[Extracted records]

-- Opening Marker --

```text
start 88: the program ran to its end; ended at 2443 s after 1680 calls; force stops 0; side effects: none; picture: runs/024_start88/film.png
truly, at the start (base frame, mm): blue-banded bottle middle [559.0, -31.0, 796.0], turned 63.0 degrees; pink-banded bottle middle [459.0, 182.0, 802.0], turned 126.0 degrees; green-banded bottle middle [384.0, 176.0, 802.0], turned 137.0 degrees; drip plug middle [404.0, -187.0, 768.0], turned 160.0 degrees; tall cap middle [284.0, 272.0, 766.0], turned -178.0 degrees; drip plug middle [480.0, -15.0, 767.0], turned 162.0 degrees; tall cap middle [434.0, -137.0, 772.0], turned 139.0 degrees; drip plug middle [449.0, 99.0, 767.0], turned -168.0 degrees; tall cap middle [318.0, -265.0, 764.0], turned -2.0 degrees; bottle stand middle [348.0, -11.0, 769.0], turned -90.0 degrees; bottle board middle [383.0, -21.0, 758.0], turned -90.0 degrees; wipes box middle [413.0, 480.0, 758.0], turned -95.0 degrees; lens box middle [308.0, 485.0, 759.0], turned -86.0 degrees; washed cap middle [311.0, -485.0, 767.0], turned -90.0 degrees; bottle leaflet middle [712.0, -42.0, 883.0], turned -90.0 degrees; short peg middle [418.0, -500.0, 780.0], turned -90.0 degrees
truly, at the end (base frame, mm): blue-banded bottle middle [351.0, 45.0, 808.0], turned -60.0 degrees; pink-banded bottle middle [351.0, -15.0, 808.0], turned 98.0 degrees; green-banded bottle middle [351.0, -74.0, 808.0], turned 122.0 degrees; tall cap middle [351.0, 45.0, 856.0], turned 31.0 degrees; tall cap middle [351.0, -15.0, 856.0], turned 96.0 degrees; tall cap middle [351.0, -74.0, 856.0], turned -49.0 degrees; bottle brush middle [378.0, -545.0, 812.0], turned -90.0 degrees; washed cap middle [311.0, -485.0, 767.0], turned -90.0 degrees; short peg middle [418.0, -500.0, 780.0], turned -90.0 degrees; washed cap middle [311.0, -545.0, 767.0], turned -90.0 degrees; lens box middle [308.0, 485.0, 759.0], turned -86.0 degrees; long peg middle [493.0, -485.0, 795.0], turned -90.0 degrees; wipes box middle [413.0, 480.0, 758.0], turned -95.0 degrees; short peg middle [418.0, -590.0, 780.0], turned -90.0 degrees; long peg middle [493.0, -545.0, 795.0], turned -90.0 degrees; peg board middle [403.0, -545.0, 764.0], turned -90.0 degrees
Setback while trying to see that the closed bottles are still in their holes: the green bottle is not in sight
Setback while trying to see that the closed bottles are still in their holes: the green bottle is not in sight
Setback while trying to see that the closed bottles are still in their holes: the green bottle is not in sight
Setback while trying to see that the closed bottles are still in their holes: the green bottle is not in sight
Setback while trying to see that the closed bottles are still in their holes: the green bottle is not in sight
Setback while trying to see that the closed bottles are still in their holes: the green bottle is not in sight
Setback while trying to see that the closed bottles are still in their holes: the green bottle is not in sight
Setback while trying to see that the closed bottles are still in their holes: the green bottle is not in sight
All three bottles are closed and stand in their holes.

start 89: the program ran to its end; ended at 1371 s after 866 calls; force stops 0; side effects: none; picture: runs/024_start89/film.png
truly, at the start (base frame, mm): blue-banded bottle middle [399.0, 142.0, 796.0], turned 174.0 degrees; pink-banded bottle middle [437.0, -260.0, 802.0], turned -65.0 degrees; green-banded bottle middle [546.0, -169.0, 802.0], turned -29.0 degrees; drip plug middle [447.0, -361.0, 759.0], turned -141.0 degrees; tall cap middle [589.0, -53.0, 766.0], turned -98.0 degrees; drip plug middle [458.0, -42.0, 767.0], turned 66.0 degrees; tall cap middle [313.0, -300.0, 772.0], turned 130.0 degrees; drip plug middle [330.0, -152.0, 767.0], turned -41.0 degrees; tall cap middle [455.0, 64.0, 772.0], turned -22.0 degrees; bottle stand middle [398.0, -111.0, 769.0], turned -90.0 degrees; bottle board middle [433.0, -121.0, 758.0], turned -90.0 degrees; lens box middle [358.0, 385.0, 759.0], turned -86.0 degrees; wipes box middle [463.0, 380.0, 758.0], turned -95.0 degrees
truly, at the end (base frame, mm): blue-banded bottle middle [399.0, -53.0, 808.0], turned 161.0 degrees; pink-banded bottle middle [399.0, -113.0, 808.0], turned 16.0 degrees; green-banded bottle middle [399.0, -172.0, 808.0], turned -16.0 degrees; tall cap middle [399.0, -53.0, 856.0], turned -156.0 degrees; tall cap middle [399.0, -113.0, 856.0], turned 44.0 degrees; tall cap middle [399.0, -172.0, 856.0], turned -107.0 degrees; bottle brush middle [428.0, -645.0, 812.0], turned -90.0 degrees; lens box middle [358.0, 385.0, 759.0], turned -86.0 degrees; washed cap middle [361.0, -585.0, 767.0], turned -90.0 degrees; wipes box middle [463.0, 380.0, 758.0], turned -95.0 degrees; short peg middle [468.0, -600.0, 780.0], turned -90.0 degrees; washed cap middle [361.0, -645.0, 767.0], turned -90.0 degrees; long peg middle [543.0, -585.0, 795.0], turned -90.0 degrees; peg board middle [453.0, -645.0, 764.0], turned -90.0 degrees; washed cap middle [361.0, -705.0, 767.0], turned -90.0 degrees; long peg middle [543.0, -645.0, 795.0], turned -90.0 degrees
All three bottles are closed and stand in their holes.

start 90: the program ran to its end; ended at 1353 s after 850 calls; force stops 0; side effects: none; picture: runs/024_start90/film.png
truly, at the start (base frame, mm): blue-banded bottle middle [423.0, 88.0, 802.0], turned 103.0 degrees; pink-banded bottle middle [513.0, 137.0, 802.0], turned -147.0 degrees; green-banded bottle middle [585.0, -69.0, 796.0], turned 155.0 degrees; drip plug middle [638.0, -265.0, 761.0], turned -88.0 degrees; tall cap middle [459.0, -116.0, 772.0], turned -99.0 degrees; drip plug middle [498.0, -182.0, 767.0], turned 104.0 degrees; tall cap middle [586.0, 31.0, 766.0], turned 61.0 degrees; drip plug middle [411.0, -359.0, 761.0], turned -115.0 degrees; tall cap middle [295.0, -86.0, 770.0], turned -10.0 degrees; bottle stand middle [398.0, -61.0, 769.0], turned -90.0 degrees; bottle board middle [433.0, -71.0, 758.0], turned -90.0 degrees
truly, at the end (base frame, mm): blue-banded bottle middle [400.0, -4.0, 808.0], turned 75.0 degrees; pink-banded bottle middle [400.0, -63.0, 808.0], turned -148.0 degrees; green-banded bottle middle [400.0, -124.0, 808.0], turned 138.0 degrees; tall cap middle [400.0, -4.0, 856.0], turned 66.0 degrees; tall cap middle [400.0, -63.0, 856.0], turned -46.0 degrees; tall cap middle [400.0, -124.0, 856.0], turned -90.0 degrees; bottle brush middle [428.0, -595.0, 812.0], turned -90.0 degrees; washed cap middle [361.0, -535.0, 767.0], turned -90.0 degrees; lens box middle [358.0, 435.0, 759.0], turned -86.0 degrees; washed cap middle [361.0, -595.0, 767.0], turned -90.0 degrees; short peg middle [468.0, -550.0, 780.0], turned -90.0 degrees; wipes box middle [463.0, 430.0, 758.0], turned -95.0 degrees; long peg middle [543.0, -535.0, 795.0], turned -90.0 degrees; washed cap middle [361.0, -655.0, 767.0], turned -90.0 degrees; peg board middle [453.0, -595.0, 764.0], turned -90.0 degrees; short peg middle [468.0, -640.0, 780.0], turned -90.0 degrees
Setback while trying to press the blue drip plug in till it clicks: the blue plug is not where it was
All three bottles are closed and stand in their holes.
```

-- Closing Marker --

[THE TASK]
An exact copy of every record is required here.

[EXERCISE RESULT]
```text
start 88: the program ran to its end; ended at 2443 s after 1680 calls; force stops 0; side effects: none; picture: runs/024_start88/film.png
truly, at the start (base frame, mm): blue-banded bottle middle [559.0, -31.0, 796.0], turned 63.0 degrees; pink-banded bottle middle [459.0, 182.0, 802.0], turned 126.0 degrees; green-banded bottle middle [384.0, 176.0, 802.0], turned 137.0 degrees; drip plug middle [404.0, -187.0, 768.0], turned 160.0 degrees; tall cap middle [284.0, 272.0, 766.0], turned -178.0 degrees; drip plug middle [480.0, -15.0, 767.0], turned 162.0 degrees; tall cap middle [434.0, -137.0, 772.0], turned 139.0 degrees; drip plug middle [449.0, 99.0, 767.0], turned -168.0 degrees; tall cap middle [318.0, -265.0, 764.0], turned -2.0 degrees; bottle stand middle [348.0, -11.0, 769.0], turned -90.0 degrees; bottle board middle [383.0, -21.0, 758.0], turned -90.0 degrees; wipes box middle [413.0, 480.0, 758.0], turned -95.0 degrees; lens box middle [308.0, 485.0, 759.0], turned -86.0 degrees; washed cap middle [311.0, -485.0, 767.0], turned -90.0 degrees; bottle leaflet middle [712.0, -42.0, 883.0], turned -90.0 degrees; short peg middle [418.0, -500.0, 780.0], turned -90.0 degrees
truly, at the end (base frame, mm): blue-banded bottle middle [351.0, 45.0, 808.0], turned -60.0 degrees; pink-banded bottle middle [351.0, -15.0, 808.0], turned 98.0 degrees; green-banded bottle middle [351.0, -74.0, 808.0], turned 122.0 degrees; tall cap middle [351.0, 45.0, 856.0], turned 31.0 degrees; tall cap middle [351.0, -15.0, 856.0], turned 96.0 degrees; tall cap middle [351.0, -74.0, 856.0], turned -49.0 degrees; bottle brush middle [378.0, -545.0, 812.0], turned -90.0 degrees; washed cap middle [311.0, -485.0, 767.0], turned -90.0 degrees; short peg middle [418.0, -500.0, 780.0], turned -90.0 degrees; washed cap middle [311.0, -545.0, 767.0], turned -90.0 degrees; lens box middle [308.0, 485.0, 759.0], turned -86.0 degrees; long peg middle [493.0, -485.0, 795.0], turned -90.0 degrees; wipes box middle [413.0, 480.0, 758.0], turned -95.0 degrees; short peg middle [418.0, -590.0, 780.0], turned -90.0 degrees; long peg middle [493.0, -545.0, 795.0], turned -90.0 degrees; peg board middle [403.0, -545.0, 764.0], turned -90.0 degrees
Setback while trying to see that the closed bottles are still in their holes: the green bottle is not in sight
Setback while trying to see that the closed bottles are still in their holes: the green bottle is not in sight
Setback while trying to see that the closed bottles are still in their holes: the green bottle is not in sight
Setback while trying to see that the closed bottles are still in their holes: the green bottle is not in sight
Setback while trying to see that the closed bottles are still in their holes: the green bottle is not in sight
Setback while trying to see that the closed bottles are still in their holes: the green bottle is not in sight
Setback while trying to see that the closed bottles are still in their holes: the green bottle is not in sight
Setback while trying to see that the closed bottles are still in their holes: the green bottle is not in sight
All three bottles are closed and stand in their holes.

start 89: the program ran to its end; ended at 1371 s after 866 calls; force stops 0; side effects: none; picture: runs/024_start89/film.png
truly, at the start (base frame, mm): blue-banded bottle middle [399.0, 142.0, 796.0], turned 174.0 degrees; pink-banded bottle middle [437.0, -260.0, 802.0], turned -65.0 degrees; green-banded bottle middle [546.0, -169.0, 802.0], turned -29.0 degrees; drip plug middle [447.0, -361.0, 759.0], turned -141.0 degrees; tall cap middle [589.0, -53.0, 766.0], turned -98.0 degrees; drip plug middle [458.0, -42.0, 767.0], turned 66.0 degrees; tall cap middle [313.0, -300.0, 772.0], turned 130.0 degrees; drip plug middle [330.0, -152.0, 767.0], turned -41.0 degrees; tall cap middle [455.0, 64.0, 772.0], turned -22.0 degrees; bottle stand middle [398.0, -111.0, 769.0], turned -90.0 degrees; bottle board middle [433.0, -121.0, 758.0], turned -90.0 degrees; lens box middle [358.0, 385.0, 759.0], turned -86.0 degrees; wipes box middle [463.0, 380.0, 758.0], turned -95.0 degrees
truly, at the end (base frame, mm): blue-banded bottle middle [399.0, -53.0, 808.0], turned 161.0 degrees; pink-banded bottle middle [399.0, -113.0, 808.0], turned 16.0 degrees; green-banded bottle middle [399.0, -172.0, 808.0], turned -16.0 degrees; tall cap middle [399.0, -53.0, 856.0], turned -156.0 degrees; tall cap middle [399.0, -113.0, 856.0], turned 44.0 degrees; tall cap middle [399.0, -172.0, 856.0], turned -107.0 degrees; bottle brush middle [428.0, -645.0, 812.0], turned -90.0 degrees; lens box middle [358.0, 385.0, 759.0], turned -86.0 degrees; washed cap middle [361.0, -585.0, 767.0], turned -90.0 degrees; wipes box middle [463.0, 380.0, 758.0], turned -95.0 degrees; short peg middle [468.0, -600.0, 780.0], turned -90.0 degrees; washed cap middle [361.0, -645.0, 767.0], turned -90.0 degrees; long peg middle [543.0, -585.0, 795.0], turned -90.0 degrees; peg board middle [453.0, -645.0, 764.0], turned -90.0 degrees; washed cap middle [361.0, -705.0, 767.0], turned -90.0 degrees; long peg middle [543.0, -645.0, 795.0], turned -90.0 degrees
All three bottles are closed and stand in their holes.

start 90: the program ran to its end; ended at 1353 s after 850 calls; force stops 0; side effects: none; picture: runs/024_start90/film.png
truly, at the start (base frame, mm): blue-banded bottle middle [423.0, 88.0, 802.0], turned 103.0 degrees; pink-banded bottle middle [513.0, 137.0, 802.0], turned -147.0 degrees; green-banded bottle middle [585.0, -69.0, 796.0], turned 155.0 degrees; drip plug middle [638.0, -265.0, 761.0], turned -88.0 degrees; tall cap middle [459.0, -116.0, 772.0], turned -99.0 degrees; drip plug middle [498.0, -182.0, 767.0], turned 104.0 degrees; tall cap middle [586.0, 31.0, 766.0], turned 61.0 degrees; drip plug middle [411.0, -359.0, 761.0], turned -115.0 degrees; tall cap middle [295.0, -86.0, 770.0], turned -10.0 degrees; bottle stand middle [398.0, -61.0, 769.0], turned -90.0 degrees; bottle board middle [433.0, -71.0, 758.0], turned -90.0 degrees
truly, at the end (base frame, mm): blue-banded bottle middle [400.0, -4.0, 808.0], turned 75.0 degrees; pink-banded bottle middle [400.0, -63.0, 808.0], turned -148.0 degrees; green-banded bottle middle [400.0, -124.0, 808.0], turned 138.0 degrees; tall cap middle [400.0, -4.0, 856.0], turned 66.0 degrees; tall cap middle [400.0, -63.0, 856.0], turned -46.0 degrees; tall cap middle [400.0, -124.0, 856.0], turned -90.0 degrees; bottle brush middle [428.0, -595.0, 812.0], turned -90.0 degrees; washed cap middle [361.0, -535.0, 767.0], turned -90.0 degrees; lens box middle [358.0, 435.0, 759.0], turned -86.0 degrees; washed cap middle [361.0, -595.0, 767.0], turned -90.0 degrees; short peg middle [468.0, -550.0, 780.0], turned -90.0 degrees; wipes box middle [463.0, 430.0, 758.0], turned -95.0 degrees; long peg middle [543.0, -535.0, 795.0], turned -90.0 degrees; washed cap middle [361.0, -655.0, 767.0], turned -90.0 degrees; peg board middle [453.0, -595.0, 764.0], turned -90.0 degrees; short peg middle [468.0, -640.0, 780.0], turned -90.0 degrees
Setback while trying to press the blue drip plug in till it clicks: the blue plug is not where it was
All three bottles are closed and stand in their holes.
```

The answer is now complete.